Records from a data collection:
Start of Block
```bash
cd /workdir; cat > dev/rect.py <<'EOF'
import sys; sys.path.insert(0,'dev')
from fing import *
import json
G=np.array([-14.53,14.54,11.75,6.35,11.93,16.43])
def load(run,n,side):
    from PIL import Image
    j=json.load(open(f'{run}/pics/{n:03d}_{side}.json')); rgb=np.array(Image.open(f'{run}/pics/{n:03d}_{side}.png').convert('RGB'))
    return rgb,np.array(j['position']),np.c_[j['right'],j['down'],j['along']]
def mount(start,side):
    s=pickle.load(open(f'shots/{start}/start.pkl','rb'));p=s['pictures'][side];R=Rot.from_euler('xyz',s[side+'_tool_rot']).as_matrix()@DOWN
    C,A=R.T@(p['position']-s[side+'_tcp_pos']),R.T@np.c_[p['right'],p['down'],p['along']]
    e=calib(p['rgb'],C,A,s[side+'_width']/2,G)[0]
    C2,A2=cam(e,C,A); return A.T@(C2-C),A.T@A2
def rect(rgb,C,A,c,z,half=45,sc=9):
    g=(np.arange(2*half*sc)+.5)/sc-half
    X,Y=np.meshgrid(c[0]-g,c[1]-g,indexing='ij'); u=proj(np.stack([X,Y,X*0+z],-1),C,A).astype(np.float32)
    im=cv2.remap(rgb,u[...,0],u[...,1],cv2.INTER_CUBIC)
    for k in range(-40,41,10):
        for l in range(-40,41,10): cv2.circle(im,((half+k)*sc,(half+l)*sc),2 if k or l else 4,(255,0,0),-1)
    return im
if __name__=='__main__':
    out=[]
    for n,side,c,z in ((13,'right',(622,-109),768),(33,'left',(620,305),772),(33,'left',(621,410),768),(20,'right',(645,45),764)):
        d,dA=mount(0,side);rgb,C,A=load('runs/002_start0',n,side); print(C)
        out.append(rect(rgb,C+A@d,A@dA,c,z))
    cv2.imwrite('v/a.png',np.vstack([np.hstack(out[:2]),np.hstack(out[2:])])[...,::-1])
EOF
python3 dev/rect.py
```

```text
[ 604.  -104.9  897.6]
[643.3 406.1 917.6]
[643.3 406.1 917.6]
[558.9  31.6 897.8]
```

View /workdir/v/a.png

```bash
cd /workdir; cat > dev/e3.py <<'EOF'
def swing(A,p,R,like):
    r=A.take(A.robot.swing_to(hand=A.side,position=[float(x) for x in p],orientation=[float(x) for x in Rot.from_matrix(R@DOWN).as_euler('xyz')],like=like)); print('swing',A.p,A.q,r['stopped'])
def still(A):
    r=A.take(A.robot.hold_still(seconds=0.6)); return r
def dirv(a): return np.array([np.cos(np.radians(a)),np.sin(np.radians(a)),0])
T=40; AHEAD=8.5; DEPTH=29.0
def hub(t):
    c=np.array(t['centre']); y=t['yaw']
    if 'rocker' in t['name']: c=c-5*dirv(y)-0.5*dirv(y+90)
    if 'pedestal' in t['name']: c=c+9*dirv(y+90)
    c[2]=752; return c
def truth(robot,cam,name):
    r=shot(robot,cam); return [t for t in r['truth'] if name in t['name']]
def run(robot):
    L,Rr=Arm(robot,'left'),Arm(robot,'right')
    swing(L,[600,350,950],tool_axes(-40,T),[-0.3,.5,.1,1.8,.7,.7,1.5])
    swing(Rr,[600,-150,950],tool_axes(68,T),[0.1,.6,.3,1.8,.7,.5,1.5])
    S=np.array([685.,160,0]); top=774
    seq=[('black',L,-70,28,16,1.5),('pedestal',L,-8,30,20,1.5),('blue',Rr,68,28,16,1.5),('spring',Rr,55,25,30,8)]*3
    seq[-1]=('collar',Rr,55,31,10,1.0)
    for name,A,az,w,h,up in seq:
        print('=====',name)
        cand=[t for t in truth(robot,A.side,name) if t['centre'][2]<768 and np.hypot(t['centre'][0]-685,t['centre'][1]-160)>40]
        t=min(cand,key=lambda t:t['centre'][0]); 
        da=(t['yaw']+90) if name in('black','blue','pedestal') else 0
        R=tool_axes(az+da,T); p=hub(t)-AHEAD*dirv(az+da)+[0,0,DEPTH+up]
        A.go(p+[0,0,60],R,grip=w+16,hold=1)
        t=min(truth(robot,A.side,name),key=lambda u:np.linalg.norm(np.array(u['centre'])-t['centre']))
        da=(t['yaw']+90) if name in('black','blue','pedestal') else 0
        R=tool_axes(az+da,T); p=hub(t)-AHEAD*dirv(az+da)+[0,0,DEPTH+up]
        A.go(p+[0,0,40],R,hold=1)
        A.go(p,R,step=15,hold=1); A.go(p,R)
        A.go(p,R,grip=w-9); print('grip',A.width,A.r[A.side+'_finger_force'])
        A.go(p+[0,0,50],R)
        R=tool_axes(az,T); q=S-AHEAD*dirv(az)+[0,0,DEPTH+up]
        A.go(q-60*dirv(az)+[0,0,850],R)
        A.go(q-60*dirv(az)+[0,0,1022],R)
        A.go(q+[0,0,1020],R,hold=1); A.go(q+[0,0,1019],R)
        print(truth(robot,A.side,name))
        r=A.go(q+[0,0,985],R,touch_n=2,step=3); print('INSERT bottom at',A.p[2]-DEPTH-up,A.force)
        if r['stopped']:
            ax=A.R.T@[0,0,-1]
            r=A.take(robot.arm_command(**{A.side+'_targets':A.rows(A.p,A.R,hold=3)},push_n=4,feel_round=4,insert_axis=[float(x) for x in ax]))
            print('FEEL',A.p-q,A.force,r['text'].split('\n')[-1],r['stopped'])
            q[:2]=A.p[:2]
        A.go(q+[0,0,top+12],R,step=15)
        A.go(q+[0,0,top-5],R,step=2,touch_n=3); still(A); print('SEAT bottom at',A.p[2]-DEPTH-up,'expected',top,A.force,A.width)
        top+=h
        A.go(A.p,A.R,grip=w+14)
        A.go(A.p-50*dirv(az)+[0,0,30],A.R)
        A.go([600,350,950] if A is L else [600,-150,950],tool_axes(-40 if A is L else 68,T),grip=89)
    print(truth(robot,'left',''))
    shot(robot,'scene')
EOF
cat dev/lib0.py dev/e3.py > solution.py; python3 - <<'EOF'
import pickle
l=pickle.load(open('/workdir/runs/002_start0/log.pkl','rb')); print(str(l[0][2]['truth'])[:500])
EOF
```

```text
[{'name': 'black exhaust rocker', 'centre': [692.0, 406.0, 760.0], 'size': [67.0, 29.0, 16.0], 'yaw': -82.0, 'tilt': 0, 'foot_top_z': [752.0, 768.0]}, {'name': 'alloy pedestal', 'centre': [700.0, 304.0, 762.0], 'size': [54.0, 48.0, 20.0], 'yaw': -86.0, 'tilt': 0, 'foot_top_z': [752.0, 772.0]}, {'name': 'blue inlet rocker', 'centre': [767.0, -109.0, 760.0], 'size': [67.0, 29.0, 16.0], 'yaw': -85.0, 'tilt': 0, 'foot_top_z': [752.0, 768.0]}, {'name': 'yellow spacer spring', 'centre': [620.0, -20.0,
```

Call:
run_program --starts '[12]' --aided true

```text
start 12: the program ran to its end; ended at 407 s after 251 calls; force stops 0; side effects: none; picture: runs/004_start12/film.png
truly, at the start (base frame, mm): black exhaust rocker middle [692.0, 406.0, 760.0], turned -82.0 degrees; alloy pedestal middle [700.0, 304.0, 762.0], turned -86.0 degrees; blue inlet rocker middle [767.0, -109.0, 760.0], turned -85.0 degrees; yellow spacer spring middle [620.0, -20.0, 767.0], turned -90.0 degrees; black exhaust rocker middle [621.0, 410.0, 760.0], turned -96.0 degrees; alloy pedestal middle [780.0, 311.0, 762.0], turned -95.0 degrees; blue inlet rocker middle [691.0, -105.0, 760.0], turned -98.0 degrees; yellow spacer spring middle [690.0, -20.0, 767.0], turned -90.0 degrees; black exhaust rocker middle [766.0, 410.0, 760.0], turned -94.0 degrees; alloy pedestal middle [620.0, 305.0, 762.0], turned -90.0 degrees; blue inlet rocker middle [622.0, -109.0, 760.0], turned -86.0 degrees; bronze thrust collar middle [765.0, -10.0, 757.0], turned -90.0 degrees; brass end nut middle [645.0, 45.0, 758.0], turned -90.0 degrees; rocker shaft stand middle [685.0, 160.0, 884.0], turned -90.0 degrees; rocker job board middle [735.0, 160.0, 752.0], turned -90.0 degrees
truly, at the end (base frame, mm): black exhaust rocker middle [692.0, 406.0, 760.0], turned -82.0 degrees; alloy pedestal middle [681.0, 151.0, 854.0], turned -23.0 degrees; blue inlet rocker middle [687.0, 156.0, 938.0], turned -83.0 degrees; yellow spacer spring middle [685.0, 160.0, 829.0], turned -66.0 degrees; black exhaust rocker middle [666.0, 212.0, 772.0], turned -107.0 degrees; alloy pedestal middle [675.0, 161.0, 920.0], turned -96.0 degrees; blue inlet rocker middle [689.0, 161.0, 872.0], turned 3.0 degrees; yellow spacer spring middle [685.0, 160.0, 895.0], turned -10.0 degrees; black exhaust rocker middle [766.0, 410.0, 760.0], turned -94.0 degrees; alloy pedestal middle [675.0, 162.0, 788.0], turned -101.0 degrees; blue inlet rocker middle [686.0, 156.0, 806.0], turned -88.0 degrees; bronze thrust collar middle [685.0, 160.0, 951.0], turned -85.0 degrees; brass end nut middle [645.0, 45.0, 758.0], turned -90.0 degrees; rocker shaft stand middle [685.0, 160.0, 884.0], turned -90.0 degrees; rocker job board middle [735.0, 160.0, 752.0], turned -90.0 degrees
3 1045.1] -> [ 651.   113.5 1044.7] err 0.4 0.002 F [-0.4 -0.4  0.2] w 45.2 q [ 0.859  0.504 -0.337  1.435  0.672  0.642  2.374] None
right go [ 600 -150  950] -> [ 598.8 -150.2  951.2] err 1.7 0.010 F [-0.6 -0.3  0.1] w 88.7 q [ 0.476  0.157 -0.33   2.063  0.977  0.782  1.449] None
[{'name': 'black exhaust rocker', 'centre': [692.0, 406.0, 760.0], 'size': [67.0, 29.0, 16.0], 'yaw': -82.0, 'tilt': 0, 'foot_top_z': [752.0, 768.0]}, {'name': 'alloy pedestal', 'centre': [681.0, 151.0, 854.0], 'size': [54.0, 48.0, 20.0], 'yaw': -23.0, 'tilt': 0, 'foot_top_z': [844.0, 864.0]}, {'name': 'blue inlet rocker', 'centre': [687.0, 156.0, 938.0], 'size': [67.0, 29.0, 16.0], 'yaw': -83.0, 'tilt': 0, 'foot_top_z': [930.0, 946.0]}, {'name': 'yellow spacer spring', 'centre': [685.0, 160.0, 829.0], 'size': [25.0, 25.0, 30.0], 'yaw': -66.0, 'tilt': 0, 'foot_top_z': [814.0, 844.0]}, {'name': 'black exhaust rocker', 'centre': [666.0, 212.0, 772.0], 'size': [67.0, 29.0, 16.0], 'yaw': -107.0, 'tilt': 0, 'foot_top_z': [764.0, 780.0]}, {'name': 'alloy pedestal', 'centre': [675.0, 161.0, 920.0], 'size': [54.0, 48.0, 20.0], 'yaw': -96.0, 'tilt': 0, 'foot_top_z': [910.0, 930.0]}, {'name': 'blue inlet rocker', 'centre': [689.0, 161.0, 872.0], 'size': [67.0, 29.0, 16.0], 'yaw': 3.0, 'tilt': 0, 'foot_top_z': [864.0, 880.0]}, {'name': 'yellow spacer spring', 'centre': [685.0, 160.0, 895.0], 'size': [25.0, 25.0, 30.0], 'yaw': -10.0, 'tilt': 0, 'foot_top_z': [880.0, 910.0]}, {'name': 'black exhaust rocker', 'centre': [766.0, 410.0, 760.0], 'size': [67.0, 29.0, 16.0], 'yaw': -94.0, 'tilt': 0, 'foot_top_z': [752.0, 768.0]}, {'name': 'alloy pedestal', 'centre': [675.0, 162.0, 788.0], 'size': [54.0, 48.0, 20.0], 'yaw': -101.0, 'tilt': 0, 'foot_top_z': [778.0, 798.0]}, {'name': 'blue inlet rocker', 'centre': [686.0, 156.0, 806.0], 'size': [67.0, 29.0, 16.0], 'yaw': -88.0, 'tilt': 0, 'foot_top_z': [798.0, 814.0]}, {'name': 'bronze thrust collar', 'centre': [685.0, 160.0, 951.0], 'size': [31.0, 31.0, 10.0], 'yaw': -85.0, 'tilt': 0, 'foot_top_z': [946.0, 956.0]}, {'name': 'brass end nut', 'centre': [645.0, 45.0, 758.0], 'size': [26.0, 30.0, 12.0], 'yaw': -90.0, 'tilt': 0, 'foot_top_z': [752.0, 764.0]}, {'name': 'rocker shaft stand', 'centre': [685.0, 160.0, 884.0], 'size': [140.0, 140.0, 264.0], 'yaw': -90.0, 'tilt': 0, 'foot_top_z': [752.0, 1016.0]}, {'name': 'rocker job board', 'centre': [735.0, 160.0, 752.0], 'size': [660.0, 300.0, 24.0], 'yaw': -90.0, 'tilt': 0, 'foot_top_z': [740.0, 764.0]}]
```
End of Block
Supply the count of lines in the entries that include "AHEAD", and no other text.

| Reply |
4